Faustin, mais il est fou de vengeance
Et qui sait de quoi il est capable !
FAUSTIN
Il est le courtier idéal.
LEONA
N'importe qui, Faustin, mais je t'en prie,
Pas lui ! Dora, elle qui est sa soeur,
Dora, malgré tout, a raison,
Le mieux est qu'il reparte et tout le monde,
Faustin, toi et moi, et Dora,
Tout redeviendra ce qu'il doit être,
FAUSTIN
Qu'il reparte ? Et toi, à son retour,
Qui ne te possédais plus de joie !
LEONA
De joie, oui, c'est un fait, le mot est juste.
Quand je l'ai vu, grand, beau, plein de jeunesse,
Il accourait vers moi, les bras ouverts,
Et je me suis dit : mon fils, c'est mon fils,
Quelque chose s'est passé, oui, quelque chose,
Mais la mort de Gloria, jusqu'à l'aube
J'ai dû en faire et refaire le récit,
Il écoutait, l'oeil fixe, et c'était
A crier, je retrouvais l'enfant d'avant,
Celui dont je m'étais séparée
Aussitôt son père mort, le même...
FAUSTIN
Conclusion : tu trembles pour lui...
LEONA
Que n'ai-je eu trois, six autres filles,
Plutôt que lui ! Il me fait peur.
Quand il est là, je ne sais plus où j'en suis.
C'est pour nous, Faustin, si je tremble.
Entre Vindex.

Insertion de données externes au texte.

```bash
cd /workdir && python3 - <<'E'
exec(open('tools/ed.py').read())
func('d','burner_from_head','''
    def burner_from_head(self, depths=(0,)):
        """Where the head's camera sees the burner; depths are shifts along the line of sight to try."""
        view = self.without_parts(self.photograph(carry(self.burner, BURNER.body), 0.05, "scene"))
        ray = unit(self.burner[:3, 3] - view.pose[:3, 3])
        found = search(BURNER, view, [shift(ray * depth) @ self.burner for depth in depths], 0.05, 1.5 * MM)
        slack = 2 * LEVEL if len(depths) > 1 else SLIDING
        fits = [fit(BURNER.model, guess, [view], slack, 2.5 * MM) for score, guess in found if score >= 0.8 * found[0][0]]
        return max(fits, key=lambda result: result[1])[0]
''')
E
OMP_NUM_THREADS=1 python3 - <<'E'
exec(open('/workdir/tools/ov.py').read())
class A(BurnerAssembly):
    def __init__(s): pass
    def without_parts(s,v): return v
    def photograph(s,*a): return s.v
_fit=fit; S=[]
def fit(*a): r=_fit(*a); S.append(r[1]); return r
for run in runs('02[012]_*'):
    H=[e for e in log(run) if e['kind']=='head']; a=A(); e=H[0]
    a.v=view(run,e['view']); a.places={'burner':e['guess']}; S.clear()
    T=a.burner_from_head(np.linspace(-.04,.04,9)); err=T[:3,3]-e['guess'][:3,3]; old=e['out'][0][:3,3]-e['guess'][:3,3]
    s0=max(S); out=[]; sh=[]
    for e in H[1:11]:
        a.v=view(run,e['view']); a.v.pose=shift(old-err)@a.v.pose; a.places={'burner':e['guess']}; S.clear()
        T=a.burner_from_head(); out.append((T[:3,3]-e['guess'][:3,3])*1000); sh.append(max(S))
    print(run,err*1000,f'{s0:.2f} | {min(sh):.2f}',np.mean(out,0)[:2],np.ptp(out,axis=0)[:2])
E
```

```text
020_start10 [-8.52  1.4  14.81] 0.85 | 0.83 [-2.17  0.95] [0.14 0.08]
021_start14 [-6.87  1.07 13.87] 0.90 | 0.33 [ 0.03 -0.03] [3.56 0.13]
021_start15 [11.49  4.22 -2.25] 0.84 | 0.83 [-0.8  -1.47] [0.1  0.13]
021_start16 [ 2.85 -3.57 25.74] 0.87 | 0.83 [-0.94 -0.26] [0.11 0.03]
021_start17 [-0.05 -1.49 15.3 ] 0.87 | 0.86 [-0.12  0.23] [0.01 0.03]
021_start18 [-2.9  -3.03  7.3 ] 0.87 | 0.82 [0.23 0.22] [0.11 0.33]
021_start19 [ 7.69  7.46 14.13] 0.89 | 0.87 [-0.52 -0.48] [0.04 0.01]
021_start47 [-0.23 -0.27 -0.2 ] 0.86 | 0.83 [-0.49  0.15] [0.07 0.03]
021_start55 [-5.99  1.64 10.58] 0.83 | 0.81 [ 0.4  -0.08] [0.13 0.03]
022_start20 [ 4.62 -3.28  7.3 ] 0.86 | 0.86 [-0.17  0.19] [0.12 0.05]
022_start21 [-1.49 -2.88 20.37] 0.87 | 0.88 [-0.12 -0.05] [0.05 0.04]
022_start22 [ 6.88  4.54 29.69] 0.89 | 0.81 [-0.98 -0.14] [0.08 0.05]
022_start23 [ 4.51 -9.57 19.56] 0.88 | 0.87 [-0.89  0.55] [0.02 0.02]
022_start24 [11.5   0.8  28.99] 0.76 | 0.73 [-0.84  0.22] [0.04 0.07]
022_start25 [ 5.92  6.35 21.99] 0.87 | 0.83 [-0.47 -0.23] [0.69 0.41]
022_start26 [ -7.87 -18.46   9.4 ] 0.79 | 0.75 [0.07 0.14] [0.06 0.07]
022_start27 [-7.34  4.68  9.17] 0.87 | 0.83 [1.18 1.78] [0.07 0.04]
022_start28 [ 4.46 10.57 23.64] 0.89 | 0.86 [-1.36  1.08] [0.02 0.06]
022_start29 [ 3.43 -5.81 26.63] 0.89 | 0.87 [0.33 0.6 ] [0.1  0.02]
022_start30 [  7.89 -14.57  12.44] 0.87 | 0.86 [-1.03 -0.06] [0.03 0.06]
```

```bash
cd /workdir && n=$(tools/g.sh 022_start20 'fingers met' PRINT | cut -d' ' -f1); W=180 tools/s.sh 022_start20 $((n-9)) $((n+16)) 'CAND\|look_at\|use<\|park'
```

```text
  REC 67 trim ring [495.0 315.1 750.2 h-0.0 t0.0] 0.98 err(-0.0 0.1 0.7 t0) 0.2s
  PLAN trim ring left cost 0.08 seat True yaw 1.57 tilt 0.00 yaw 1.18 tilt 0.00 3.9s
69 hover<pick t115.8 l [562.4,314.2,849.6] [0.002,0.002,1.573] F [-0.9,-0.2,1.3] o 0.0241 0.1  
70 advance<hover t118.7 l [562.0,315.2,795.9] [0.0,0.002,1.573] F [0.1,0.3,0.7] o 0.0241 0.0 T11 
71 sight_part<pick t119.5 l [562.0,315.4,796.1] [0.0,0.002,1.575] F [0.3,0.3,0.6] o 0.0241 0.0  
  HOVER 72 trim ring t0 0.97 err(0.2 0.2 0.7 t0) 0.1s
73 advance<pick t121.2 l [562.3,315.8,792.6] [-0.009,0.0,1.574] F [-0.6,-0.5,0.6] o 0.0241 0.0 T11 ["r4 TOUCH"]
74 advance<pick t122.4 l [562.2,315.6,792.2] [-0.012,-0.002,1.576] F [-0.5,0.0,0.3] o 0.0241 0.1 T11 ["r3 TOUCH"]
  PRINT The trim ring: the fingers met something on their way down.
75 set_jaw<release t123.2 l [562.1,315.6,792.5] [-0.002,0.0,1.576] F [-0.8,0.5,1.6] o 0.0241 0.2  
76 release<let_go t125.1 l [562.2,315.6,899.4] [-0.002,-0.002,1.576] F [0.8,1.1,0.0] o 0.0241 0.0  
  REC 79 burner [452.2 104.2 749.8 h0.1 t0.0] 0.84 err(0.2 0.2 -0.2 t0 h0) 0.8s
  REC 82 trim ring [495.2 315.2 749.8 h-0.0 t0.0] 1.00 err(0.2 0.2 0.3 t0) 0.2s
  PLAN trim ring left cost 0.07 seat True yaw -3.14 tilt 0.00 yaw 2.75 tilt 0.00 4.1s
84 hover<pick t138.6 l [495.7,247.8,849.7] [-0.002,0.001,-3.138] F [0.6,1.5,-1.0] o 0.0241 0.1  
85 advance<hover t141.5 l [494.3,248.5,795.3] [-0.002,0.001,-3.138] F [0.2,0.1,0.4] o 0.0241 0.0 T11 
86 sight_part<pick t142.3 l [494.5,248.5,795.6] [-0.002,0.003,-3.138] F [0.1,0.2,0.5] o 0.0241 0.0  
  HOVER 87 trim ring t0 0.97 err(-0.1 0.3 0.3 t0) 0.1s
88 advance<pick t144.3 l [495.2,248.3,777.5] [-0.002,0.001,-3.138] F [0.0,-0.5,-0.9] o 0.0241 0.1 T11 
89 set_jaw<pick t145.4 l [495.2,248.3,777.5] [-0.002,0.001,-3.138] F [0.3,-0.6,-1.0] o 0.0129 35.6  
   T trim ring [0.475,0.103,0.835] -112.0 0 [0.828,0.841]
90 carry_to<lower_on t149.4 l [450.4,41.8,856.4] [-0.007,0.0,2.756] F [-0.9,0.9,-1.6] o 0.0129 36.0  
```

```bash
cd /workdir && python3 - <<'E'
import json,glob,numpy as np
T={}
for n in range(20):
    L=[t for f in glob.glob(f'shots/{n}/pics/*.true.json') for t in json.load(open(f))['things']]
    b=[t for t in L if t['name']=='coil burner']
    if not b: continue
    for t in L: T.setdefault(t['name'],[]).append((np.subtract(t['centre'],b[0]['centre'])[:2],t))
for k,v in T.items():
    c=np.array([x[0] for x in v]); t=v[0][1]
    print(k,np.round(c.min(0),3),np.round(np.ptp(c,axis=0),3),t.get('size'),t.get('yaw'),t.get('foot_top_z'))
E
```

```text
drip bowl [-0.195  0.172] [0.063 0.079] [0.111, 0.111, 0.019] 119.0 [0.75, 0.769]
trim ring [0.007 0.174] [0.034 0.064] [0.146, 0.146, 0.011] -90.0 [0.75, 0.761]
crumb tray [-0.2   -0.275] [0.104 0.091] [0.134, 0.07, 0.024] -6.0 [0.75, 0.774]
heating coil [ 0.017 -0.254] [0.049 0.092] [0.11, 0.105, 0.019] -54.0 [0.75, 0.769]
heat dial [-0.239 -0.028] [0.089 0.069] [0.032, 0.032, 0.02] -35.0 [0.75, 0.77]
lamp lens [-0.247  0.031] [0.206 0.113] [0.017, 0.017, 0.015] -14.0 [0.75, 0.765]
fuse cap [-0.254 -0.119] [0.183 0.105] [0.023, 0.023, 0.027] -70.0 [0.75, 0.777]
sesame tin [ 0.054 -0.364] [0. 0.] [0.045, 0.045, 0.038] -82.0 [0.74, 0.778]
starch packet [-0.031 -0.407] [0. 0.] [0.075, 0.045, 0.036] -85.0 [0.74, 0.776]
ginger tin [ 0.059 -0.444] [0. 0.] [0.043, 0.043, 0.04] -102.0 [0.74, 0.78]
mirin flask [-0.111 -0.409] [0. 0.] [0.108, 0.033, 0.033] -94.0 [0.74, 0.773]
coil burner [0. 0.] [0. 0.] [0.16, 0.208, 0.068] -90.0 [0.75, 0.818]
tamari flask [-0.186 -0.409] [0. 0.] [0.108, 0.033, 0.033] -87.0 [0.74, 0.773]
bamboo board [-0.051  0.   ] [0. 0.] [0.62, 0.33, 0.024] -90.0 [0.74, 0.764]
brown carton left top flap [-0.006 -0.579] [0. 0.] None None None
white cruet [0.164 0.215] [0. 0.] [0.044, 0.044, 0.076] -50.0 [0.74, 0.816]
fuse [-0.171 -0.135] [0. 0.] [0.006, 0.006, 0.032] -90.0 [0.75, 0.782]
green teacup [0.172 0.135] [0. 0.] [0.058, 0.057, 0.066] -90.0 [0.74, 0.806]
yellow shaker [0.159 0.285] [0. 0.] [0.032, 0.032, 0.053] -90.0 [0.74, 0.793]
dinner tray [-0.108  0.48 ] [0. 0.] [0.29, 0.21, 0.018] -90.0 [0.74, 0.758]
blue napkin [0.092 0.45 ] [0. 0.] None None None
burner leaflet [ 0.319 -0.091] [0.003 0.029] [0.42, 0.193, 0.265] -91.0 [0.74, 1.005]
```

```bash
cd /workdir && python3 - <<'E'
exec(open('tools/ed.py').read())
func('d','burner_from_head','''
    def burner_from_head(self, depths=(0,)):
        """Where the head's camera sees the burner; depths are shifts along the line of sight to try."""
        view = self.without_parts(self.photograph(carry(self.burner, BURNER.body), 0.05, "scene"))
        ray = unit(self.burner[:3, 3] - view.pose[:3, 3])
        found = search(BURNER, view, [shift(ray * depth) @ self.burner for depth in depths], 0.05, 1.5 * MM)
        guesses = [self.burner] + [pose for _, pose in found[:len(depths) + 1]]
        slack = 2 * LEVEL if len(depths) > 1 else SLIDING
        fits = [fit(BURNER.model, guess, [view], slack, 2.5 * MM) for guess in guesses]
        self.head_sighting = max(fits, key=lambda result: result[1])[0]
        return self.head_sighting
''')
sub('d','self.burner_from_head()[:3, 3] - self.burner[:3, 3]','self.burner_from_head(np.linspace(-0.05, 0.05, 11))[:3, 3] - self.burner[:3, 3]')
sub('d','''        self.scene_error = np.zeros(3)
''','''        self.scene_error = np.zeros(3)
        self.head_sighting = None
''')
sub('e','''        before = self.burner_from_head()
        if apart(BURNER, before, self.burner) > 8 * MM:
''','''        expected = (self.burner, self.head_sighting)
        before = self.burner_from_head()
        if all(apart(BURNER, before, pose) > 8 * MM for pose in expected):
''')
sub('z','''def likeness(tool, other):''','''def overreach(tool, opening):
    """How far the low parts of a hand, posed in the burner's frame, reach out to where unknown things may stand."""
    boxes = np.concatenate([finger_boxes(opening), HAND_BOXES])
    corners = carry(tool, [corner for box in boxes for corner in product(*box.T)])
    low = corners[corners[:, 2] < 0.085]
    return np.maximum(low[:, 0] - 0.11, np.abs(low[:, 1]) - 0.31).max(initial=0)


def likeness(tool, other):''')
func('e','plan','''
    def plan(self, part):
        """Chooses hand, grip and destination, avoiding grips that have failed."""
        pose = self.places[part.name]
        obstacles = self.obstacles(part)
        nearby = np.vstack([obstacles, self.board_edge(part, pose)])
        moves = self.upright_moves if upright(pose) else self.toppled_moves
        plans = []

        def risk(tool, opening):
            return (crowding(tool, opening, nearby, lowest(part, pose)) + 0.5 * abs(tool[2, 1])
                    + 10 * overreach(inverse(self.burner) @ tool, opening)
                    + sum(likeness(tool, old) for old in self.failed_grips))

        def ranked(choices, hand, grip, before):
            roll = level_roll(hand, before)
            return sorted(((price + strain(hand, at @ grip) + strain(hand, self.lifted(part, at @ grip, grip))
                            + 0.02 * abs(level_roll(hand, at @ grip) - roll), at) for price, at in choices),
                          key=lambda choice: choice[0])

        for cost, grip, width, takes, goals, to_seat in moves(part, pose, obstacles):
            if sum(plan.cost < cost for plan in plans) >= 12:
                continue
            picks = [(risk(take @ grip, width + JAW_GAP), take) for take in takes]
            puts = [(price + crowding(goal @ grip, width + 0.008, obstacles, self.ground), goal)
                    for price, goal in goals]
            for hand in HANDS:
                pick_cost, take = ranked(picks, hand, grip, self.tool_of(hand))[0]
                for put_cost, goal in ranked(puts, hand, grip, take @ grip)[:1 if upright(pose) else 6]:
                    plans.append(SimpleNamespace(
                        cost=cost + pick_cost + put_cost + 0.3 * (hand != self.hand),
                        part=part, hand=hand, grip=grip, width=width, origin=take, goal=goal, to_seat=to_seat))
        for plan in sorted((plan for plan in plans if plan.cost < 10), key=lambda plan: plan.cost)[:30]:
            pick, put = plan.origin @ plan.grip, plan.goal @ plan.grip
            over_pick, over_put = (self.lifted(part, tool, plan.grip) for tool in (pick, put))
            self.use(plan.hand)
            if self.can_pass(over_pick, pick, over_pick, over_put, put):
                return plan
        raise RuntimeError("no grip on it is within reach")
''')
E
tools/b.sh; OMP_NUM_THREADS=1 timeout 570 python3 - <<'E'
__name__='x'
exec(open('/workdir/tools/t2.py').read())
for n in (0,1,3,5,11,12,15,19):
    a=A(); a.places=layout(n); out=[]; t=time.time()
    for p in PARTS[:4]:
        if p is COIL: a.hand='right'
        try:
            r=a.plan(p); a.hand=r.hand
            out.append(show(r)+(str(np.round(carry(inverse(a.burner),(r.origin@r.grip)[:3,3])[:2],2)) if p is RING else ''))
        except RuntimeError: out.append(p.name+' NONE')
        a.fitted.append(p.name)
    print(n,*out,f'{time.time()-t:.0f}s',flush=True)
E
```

Léona sort.
VINDEX
Salut à toi, Faustin ! Ta douleur et la mienne
Ont la même origine et le même but, frappons ensemble !
FAUSTIN
Oui, c'est à nous d'agir, Vindex, et je suis prêt.
VINDEX
Qu'attendons-nous ?
FAUSTIN
Qui j'attendais ? Un homme
Sûr, et j'ai confiance en toi comme en moi-même,
Ingénieux, mais tu l'es, toi qui as la jeunesse,
Et, personne, à part toi, ne satisfait à cette clause,
Inconnu du palais. La mission de cet homme ?
S'introduire auprès de Fulgence, et sans méprise,
En misant sur les appétits du vieillard,
Comme moi, tu ne les connais que trop,
Conclure un rendez-vous auquel il vienne seul.
VINDEX
Quoi, parvenir jusqu'à Fulgence.
L'avoir enfin là, à portée,
Et ne pas faire à l'instant justice ?
FAUSTIN
Sa garde n'est jamais très loin.
VINDEX
Qu'importe mourir !
FAUSTIN
Même si lui
Reste vivant ? Le courage, Vindex,
Il s'agit de toujours l'investir...
VINDEX
Il s'agit de le combattre, il s'agit
Avec la vérité pour arme,
De s'avancer...
FAUSTIN
Masqué.
VINDEX
Que veux-tu dire ?
FAUSTIN
Agir
A visage découvert, c'est se perdre,
C'est dans le livre des victimes,
Ecrire soi-même son nom : Vindex.
Mais tu es d'accord, Fulgence doit payer ?
Pour traiter avec lui, un seul principe :
Le sien, une seule monnaie :
La fausse. Et qui aurait scrupule
A tromper un trompeur, à trahir un traître,
Un profanateur, un empoisonneur ?
VINDEX
Avec l'ordure être une ordure, être un ver avec la vermine,
Etre par jeu ce qui ne devrait pas être,
Ce qui n'est digne que de dégoût, que de révolte,
Et savoir en jouant que c'est un jeu de mort...
FAUSTIN
Il le faut, hélas, mais j'aurai quelqu'un.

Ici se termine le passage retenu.